The Ministry of Justice has the largest executive power fallen under federal courts. The Article 23 Proclamation 471/2005 detailed about the power of Ministry of Justice:
- Is chief advisor to the Federal Government on matters of law;
- Represents the Federal Government in criminal cases falling under the jurisdiction of the Federal Courts;
- Orders the conduct of investigation where it believes that a crime the adjudication of which falls under the jurisdiction of the federal courts has been committed; orders the discontinuance of an investigation or instructs further investigation on good cause; withdraw criminal charges in accordance with the law;
- Studies the causes of and the methods of crime prevention; devise ways and means of crime prevention; coordinate the relevant government organs in crime prevention;
- Ensure that witnesses to a criminal case are accorded protection, as necessary;
- Assists victims of crimes or violations of human rights in civil proceedings to claim damages where such victims are unable to institute such claims in federal courts and to follow up the proceeding on their own;
- Institutes or cause the institution of suits or intervene at any stage of the proceedings of such suits before federal and regional state courts, any judicial body or arbitration tribunal where the rights and interests of the public and of the Federal Government so require
- Registers religious organizations, nonprofit making foreign organizations and, unless specific power is given to other government organs, non-governmental organizations and associations operating in the cities of Addis Ababa and Dire Dawa or in more than one Regional State
- Follows up, as necessary, the handling of civil suits and claims to which the federal government organs are parties; cause reports to be submitted to it on same, and ensure that competent staff is assigned for the purpose
- Assists in the preparation of draft laws when, so requested by federal and regional state organs
- Issues, supervises and revokes licenses advocates for practicing before federal courts
- Provides legal education through the use of various methods with a view to raising public legal consciousness in relation to the protection of human rights; cooperate with the appropriate bodies regarding legal education and training;
- Undertakes legal reform studies and carry out the codification and consolidation of federal laws; collect regional State laws and consolidate.

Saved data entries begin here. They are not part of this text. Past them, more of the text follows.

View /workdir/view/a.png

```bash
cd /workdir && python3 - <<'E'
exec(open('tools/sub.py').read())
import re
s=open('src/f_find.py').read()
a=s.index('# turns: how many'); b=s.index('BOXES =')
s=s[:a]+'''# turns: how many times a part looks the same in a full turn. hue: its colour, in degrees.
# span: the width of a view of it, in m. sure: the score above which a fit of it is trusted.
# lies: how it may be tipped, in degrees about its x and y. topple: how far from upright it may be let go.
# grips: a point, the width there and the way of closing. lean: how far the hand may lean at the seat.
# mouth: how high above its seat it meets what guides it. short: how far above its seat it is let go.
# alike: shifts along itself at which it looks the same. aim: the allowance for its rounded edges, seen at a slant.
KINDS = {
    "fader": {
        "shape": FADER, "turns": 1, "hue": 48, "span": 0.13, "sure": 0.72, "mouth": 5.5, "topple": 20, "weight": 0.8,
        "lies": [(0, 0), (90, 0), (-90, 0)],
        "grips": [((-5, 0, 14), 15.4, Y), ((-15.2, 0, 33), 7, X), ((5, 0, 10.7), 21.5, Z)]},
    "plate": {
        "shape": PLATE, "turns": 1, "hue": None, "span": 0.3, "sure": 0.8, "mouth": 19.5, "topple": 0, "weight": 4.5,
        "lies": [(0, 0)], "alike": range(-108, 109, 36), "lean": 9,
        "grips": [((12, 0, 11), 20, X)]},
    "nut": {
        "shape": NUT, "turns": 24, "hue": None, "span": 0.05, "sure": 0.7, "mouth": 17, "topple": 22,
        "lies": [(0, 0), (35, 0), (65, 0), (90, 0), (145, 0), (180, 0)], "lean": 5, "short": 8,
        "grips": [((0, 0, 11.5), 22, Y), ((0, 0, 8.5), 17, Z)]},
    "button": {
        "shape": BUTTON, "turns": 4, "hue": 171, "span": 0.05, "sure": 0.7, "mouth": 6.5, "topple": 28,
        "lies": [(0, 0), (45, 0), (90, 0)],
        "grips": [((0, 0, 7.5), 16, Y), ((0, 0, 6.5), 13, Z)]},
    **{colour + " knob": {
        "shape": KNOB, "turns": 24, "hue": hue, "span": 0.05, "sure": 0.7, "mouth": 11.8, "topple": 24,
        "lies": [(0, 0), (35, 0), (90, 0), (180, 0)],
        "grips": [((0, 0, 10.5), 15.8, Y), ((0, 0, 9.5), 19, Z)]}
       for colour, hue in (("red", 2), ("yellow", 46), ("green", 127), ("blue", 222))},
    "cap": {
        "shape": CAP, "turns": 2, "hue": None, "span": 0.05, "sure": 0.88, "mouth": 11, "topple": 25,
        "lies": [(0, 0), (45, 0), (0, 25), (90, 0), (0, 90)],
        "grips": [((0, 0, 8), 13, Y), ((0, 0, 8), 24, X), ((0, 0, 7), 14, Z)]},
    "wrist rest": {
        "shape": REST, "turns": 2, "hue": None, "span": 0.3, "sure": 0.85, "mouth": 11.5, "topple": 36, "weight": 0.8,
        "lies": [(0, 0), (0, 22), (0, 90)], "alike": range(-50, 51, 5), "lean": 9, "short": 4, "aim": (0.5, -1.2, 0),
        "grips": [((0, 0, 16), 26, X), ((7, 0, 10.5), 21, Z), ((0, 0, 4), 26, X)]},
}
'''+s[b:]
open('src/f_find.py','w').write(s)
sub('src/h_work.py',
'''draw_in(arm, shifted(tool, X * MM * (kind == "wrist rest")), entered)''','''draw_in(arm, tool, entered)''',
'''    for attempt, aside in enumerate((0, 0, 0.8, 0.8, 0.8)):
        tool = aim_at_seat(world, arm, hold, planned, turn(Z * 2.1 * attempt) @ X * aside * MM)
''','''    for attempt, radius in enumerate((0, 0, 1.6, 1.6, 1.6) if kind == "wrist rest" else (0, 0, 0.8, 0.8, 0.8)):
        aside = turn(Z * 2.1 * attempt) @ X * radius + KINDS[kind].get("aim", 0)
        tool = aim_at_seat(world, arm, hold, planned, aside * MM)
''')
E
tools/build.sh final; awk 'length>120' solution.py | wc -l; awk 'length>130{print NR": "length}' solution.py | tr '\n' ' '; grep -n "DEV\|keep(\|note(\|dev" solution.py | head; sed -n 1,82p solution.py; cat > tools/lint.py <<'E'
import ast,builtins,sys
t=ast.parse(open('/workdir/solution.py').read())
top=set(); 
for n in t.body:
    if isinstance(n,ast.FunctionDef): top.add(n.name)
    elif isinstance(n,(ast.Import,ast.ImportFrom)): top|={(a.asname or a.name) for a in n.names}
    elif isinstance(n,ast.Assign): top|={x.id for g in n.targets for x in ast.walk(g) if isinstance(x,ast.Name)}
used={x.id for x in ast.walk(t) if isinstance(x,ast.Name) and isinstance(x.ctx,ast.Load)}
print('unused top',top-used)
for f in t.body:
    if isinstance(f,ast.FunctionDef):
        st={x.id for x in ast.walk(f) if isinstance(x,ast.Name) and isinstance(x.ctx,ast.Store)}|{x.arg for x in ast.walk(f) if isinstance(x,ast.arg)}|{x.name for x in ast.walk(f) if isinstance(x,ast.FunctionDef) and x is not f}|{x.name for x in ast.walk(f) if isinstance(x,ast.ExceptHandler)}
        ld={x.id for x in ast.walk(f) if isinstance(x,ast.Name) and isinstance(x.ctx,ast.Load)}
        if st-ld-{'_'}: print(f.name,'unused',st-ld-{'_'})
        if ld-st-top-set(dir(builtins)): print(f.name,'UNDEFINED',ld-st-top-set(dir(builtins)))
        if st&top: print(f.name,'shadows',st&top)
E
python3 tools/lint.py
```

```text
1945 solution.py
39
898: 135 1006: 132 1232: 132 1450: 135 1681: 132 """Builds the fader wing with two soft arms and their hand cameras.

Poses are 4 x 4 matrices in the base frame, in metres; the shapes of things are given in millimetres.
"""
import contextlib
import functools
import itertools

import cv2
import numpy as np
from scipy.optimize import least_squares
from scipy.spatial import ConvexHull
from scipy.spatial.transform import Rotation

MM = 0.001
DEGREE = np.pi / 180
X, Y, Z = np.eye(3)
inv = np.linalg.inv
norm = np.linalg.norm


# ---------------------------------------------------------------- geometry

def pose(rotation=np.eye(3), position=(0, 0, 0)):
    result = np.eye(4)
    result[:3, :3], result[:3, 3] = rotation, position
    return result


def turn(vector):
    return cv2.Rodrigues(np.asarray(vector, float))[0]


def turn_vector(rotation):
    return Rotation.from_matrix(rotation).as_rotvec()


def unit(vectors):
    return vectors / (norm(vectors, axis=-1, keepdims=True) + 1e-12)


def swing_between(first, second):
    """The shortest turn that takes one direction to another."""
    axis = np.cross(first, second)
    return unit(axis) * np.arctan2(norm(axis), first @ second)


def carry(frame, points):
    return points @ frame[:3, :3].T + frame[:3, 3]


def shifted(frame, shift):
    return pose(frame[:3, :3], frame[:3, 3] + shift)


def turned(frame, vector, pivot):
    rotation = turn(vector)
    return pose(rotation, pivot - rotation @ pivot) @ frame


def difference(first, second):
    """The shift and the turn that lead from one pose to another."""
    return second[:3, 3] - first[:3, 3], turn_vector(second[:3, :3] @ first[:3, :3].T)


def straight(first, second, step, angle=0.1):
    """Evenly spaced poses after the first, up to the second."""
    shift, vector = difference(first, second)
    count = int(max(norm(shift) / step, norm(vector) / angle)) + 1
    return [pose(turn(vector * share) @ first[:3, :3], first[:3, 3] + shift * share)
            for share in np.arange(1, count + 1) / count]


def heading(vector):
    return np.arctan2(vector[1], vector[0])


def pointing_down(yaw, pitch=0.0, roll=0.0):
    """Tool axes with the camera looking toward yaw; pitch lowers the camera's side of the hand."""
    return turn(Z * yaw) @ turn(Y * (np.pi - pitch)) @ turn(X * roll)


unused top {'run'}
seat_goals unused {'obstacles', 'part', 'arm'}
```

===Federal Police Commission===
The Federal Police Commission was established in 1995 under Proclamation No.313/2013, which is accountable for Ministry of Federal Affairs. The Federal Police Commission has the following duties and functions:
- Prevent and investigate crimes that fall under the jurisdiction of Federal Courts
- Prevent any activities in violation of the Constitution that may endanger the Constitutional order
- Prevent violence against public peace, hooliganism, terrorism, trafficking in and transferring of drugs
- Prevent crimes against the interests and institutions of the Federal Government
- Without prejudice to Sub-Article (2) of this Article, maintain law and order in any region in accordance with the order of the Federal Government when there is a deteriorating security situation beyond the control of the concerned region and a request for intervention is made by the region: or when disputes arise between two or more regions and the situation becomes dangerous for the Federal security
- Safeguard the security of borders, airports, railway lines and terminals, mining areas, and other vital institutions of the Federal Government
- Give security protection to higher officials of the Federal Government and dignitaries of foreign countries
- Execute orders and decisions of courts
- Execute orders issued by the Federal Public Prosecutor in regard to investigation of crimes
- Issue a certificate of no criminal record

===Federal Prison Commission===
The Federal Prison Commission also coded in Proclamation No. 365/2003 accountable to the Ministry of Federal Affairs. They have a role of disciplinary actions toward prisoners, providing rehabilitation to ease the prisoner's behavior and conduct. It has a power to most prison facilities.